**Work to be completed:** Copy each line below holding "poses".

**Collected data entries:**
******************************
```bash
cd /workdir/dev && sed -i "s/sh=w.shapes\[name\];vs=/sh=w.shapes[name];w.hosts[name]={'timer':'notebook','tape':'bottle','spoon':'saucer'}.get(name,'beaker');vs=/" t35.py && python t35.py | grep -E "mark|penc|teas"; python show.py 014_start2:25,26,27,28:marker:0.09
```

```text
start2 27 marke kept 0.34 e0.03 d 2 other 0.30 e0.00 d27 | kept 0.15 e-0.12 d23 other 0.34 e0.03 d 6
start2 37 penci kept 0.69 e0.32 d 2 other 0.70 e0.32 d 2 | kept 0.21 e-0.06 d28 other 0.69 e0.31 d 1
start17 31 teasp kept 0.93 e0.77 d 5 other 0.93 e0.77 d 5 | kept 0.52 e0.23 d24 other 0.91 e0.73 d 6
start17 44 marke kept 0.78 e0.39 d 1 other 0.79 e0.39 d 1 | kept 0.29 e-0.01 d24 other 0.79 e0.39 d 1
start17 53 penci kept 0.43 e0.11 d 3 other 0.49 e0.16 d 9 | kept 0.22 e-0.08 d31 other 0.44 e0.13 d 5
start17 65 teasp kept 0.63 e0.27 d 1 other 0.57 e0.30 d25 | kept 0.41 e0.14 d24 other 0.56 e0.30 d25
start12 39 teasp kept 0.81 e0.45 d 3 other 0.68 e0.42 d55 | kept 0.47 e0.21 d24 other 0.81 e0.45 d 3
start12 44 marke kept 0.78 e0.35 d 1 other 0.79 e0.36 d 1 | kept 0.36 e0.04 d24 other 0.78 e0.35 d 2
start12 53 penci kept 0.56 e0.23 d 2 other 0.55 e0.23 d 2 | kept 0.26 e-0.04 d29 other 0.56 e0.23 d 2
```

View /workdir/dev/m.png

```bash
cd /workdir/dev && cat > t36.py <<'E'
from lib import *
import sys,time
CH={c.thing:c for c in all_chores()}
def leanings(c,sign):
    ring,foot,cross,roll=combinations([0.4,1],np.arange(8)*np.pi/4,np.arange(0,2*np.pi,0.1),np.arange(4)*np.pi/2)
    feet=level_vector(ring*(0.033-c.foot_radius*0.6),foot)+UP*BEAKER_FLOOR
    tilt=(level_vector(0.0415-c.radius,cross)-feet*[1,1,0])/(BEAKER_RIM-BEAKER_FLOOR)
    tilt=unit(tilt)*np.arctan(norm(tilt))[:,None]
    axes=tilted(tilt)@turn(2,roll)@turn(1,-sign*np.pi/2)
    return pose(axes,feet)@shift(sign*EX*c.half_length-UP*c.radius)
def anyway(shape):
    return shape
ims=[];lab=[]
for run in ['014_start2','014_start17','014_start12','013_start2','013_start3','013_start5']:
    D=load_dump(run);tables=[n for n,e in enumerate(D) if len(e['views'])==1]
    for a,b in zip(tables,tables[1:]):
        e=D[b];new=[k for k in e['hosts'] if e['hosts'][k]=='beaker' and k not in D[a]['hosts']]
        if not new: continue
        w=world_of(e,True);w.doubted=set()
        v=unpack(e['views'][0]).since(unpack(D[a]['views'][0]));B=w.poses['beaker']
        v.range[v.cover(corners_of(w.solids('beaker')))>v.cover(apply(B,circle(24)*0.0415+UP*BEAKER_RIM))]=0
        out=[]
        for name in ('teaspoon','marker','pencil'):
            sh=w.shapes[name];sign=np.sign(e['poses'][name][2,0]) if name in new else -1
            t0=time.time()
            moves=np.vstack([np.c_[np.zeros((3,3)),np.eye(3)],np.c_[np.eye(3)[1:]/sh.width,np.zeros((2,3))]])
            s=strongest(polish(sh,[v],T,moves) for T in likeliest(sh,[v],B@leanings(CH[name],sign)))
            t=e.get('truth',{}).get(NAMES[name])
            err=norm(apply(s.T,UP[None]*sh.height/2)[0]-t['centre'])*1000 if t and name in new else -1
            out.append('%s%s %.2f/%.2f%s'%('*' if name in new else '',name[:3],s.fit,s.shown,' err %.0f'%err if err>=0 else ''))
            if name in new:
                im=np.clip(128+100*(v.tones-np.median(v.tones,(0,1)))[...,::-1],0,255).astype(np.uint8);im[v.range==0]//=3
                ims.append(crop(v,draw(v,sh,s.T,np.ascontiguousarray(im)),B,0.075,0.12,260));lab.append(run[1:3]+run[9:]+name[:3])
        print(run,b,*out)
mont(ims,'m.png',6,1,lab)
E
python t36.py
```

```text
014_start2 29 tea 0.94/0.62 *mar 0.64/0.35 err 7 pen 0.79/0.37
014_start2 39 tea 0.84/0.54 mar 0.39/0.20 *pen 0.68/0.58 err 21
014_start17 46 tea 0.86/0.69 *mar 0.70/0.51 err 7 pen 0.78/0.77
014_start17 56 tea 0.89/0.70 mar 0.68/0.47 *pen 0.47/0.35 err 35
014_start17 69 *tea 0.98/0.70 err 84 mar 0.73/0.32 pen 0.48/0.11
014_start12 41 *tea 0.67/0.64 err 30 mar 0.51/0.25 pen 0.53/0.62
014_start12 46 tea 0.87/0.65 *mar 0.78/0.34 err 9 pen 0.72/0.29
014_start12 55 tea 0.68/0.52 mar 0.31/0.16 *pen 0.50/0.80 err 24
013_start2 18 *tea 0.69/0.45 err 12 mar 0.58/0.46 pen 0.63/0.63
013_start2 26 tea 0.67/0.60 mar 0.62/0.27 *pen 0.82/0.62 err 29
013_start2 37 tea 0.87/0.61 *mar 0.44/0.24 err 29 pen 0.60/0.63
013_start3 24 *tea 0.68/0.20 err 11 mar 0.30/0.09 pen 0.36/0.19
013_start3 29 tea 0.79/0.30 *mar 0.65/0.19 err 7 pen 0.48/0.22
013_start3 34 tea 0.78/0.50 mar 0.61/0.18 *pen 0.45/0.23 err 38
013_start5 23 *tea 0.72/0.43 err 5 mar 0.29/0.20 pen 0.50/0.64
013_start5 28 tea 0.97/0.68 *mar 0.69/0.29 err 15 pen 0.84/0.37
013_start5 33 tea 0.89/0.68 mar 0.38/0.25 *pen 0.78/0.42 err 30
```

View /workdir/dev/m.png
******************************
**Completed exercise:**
        v=unpack(e['views'][0]).since(unpack(D[a]['views'][0]));B=w.poses['beaker']
            sh=w.shapes[name];sign=np.sign(e['poses'][name][2,0]) if name in new else -1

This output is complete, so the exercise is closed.